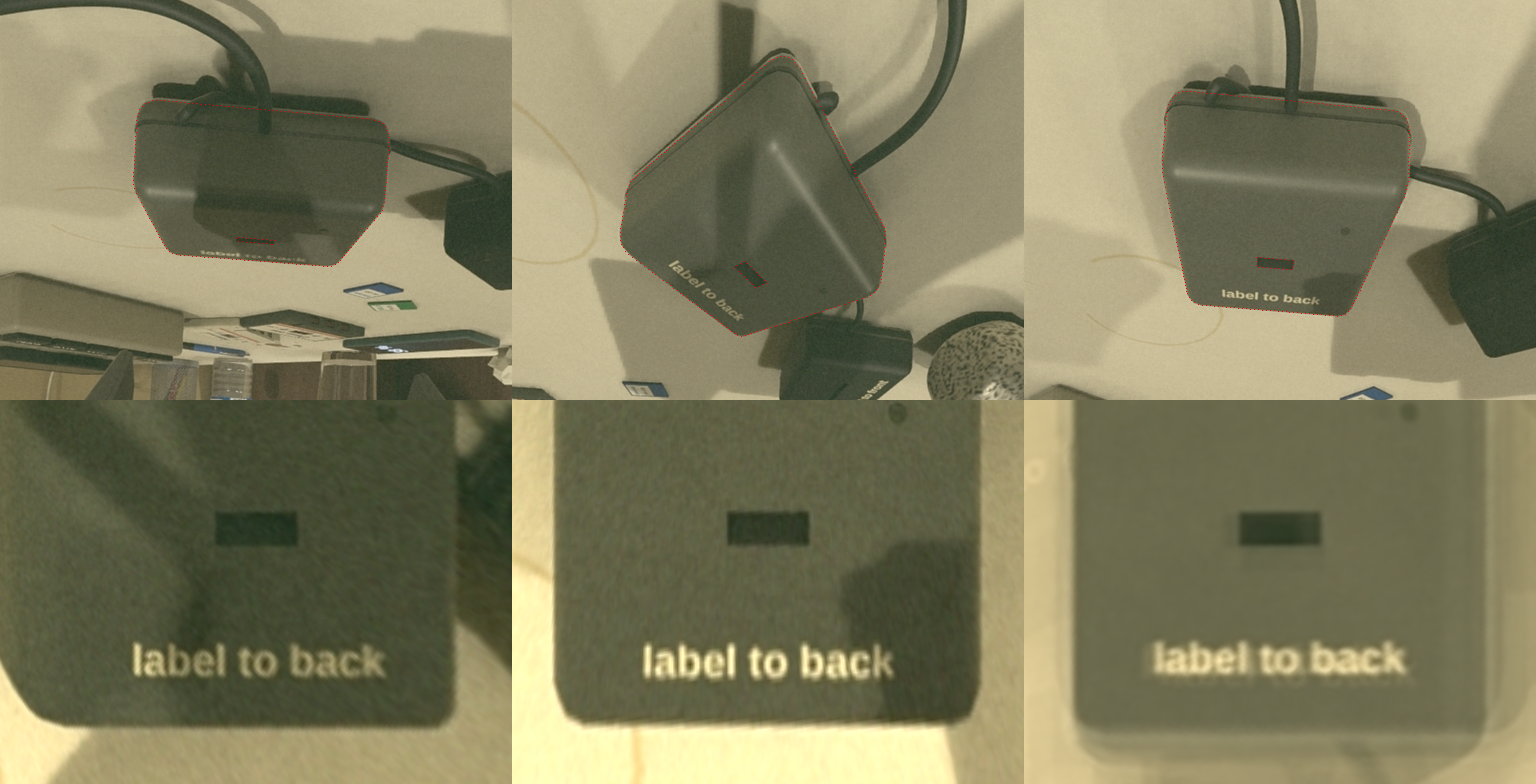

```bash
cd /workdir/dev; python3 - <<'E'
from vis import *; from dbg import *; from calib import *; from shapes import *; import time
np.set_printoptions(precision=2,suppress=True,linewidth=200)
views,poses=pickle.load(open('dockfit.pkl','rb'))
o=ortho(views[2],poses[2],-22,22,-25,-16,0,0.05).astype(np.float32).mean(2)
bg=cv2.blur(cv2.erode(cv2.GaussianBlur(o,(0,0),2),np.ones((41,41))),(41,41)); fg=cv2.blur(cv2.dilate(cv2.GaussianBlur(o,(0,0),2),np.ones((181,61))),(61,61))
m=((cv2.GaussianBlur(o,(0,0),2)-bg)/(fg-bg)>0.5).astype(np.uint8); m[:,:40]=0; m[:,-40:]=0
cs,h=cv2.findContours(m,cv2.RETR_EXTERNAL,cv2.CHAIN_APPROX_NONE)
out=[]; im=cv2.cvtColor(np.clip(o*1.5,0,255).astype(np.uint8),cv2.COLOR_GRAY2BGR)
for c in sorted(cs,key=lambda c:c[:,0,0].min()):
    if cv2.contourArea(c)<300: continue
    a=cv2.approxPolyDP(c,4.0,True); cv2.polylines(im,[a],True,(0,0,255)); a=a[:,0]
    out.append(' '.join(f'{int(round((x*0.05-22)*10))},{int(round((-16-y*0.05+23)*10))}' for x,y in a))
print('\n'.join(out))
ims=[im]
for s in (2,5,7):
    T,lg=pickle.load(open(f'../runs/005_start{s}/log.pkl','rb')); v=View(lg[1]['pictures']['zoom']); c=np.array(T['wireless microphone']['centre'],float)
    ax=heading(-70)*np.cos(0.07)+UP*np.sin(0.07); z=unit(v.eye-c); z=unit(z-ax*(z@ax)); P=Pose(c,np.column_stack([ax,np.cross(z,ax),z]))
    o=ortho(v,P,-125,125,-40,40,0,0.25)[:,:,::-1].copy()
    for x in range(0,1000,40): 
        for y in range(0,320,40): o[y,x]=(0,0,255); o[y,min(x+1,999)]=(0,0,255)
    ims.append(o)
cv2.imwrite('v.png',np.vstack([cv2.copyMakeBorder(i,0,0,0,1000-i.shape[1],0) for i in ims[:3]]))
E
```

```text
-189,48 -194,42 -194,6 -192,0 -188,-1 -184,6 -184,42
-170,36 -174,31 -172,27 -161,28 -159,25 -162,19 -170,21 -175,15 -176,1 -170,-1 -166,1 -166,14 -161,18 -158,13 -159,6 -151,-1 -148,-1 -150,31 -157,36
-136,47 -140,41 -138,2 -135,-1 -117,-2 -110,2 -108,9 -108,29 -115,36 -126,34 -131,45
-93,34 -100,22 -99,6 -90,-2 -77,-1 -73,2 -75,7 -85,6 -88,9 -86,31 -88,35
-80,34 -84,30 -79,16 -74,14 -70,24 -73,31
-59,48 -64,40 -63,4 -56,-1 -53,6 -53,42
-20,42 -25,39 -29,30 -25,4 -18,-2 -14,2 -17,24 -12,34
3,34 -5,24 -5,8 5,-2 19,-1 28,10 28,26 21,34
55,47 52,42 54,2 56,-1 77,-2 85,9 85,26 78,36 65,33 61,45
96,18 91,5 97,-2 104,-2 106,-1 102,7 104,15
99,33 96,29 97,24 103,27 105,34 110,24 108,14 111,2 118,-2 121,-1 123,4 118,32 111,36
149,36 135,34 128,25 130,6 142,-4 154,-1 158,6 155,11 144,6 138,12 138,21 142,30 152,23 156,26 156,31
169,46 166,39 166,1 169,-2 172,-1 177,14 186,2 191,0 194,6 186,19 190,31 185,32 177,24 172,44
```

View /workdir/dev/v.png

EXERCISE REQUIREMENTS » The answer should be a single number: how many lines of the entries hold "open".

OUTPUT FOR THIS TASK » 2